Two new age limits for long runs

Beyond these changes, the reform does not modify the age from which the discount is cancelled, leaving it set at 67 years for those who will not have all the required quarters. As a reminder, certain situations are not affected by the postponement of the age of majority from 62 to 64 years. This is the case of disabled workers who may retire from the age of 55 or of disabled workers who may stop working at 60 years of age.

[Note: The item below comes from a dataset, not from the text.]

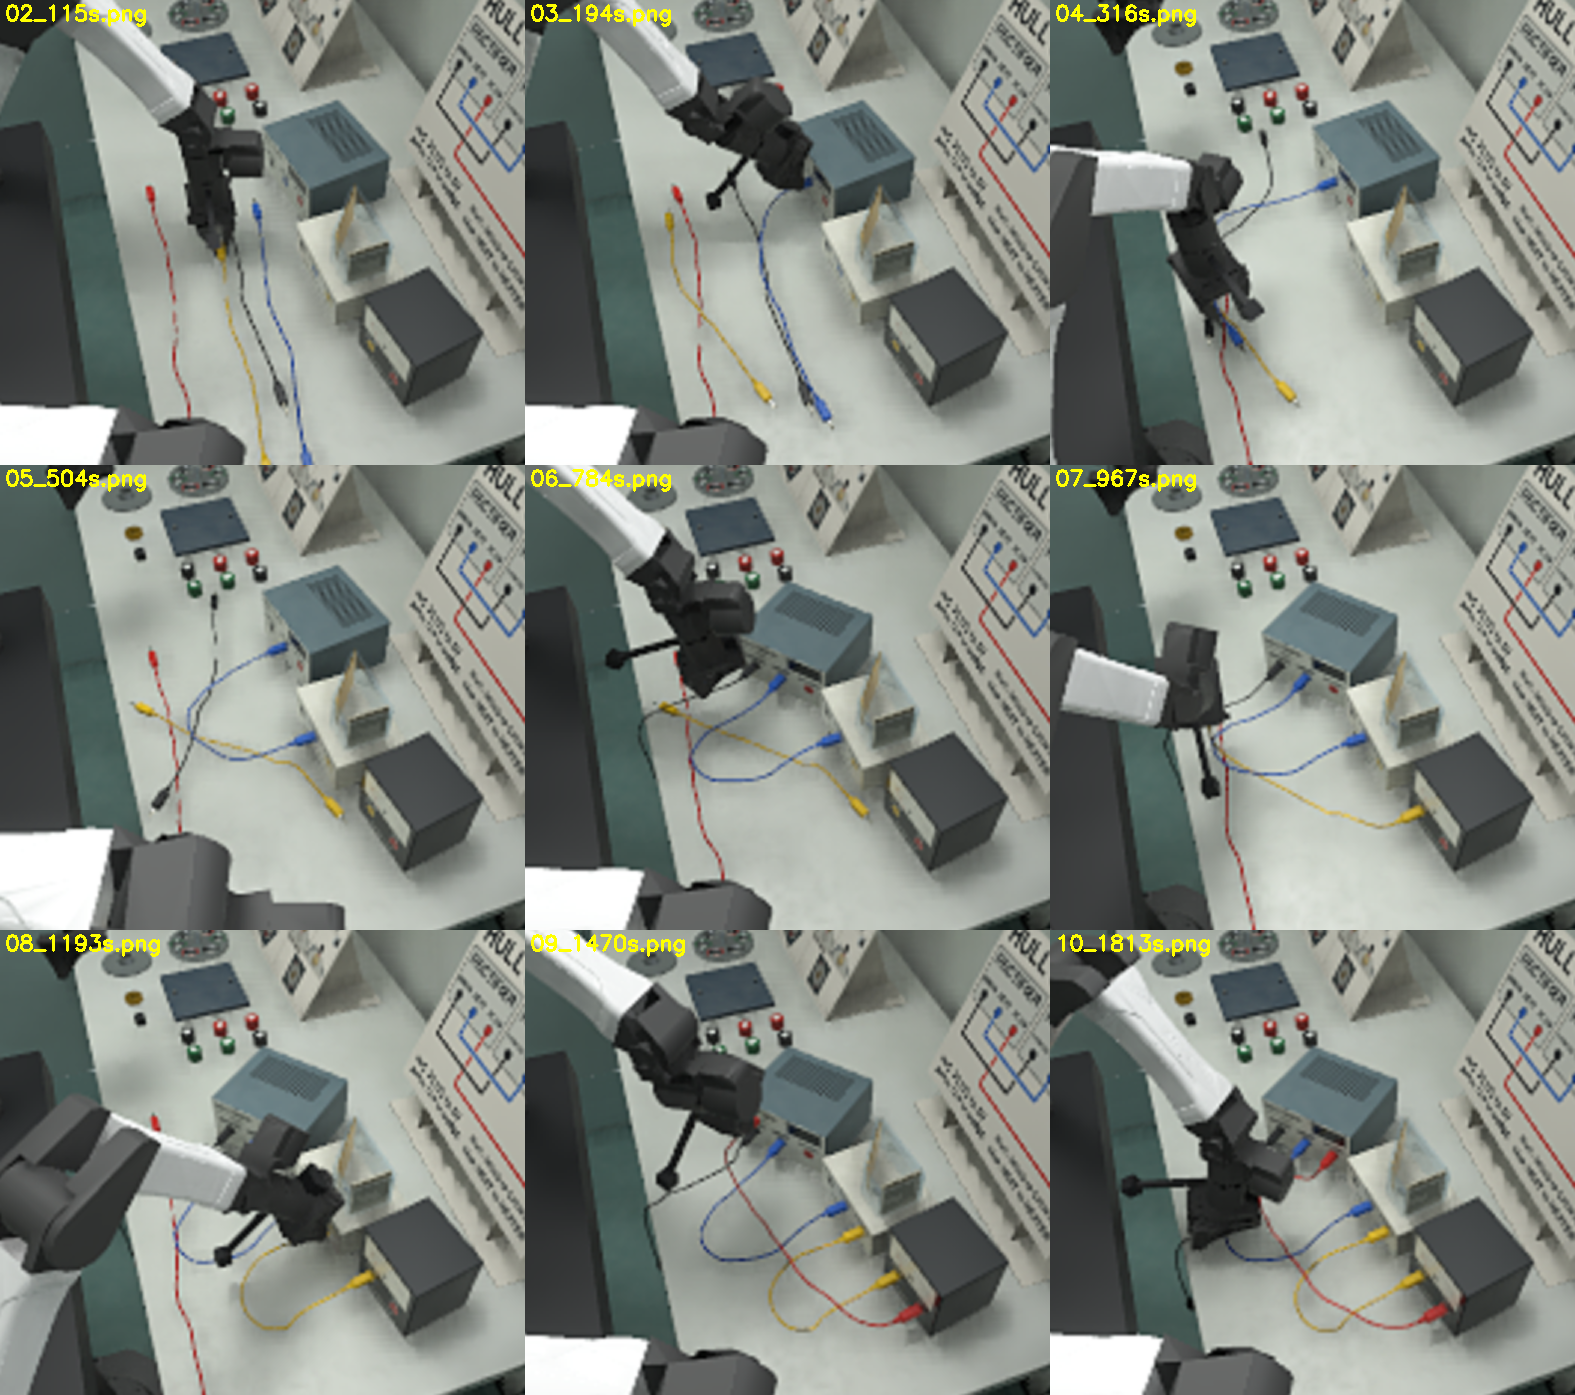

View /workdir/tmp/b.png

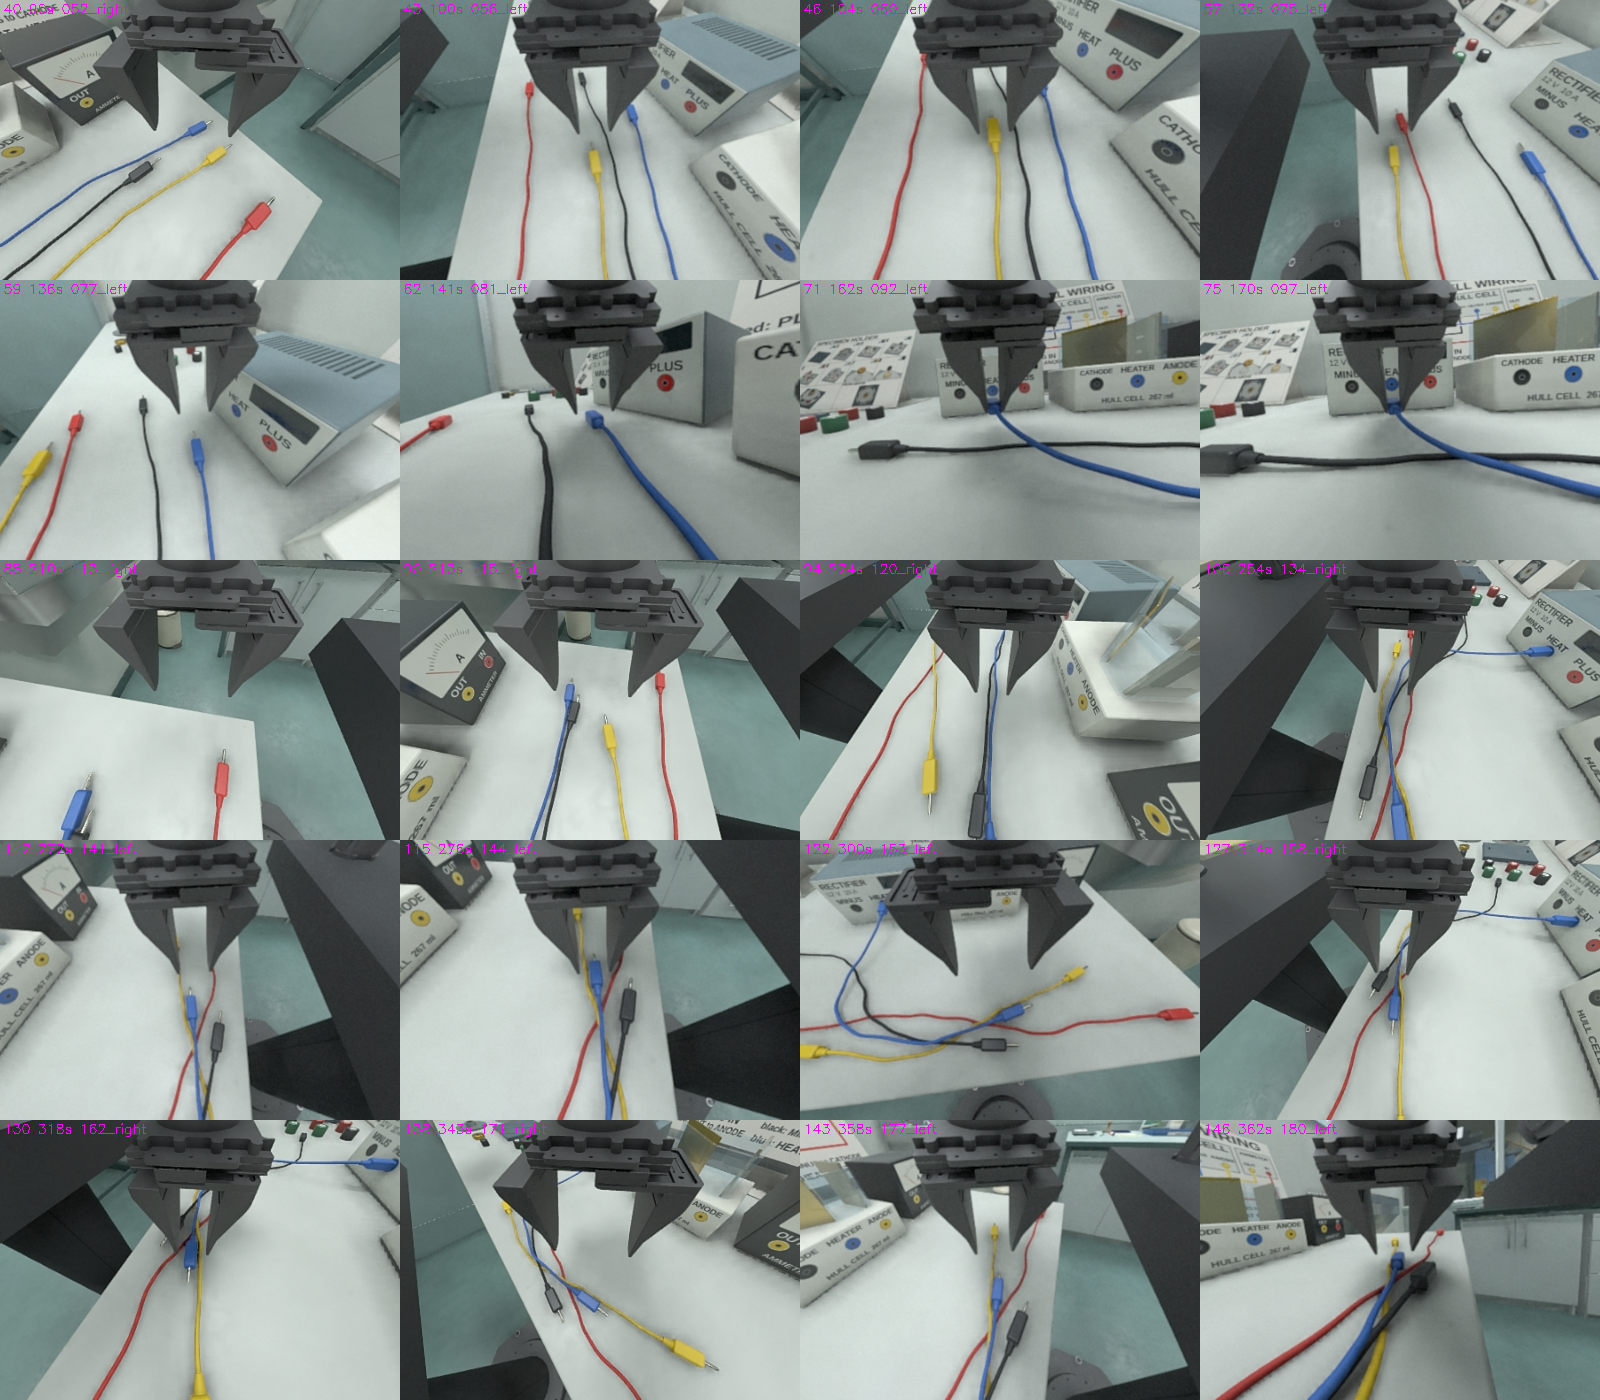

Another of the great axes of the pension reform has to do with long careers. At present, a worker who has started working before the age of 20 can benefit from an early exit of two years, which can be doubled if they start working life before the age of 16. The bill provides for adapting the system by introducing two new age limits. As soon as the text enters into force, French people who started working between the ages of 20 and 21 will be able to leave at the age of 63. Those who started before the age of 20 may leave two years earlier, that is, at age 62. Employees who joined before the age of 18 may claim their right to retirement four years earlier, that is, 60 years. Finally, those who started before the age of 16 will be able to finish their degree six years earlier, that is, 58 years. In addition, once the early retirement age has been reached, the minimum contribution period will be 43 annual contributions for all long-term careers.

“The senior index” for companies with 300 employees from 2024

Appearing in the second article of the text, the “senior index” had been the subject of heated debates in the National Assembly that finally rejected it. The device finally appears in the pension reform project and will aim to better understand the place of employees at the end of their career in companies. Companies with more than 1,000 employees will have to apply it this year, then the minimum labor threshold will be lowered for structures with at least 300 employees starting next year. Squares that do not play the game will face penalties.

The pensions of future retirees who have “full career”, that is, 43 annuities contributed from now on, may not be less than 85% of the minimum wage, that is, approximately 1,200 euros gross per month at the time of entry into force. of the new pension reform. This revaluation will also apply to current retirees who meet these same criteria.

Finally, the entry into force of the text will be accompanied by the end of most of the existing special regimes. Under the “grandfather clause”, which already exists at SNCF, this measure will only affect new hires within the RATP, the electricity and gas industries or the Banque de France.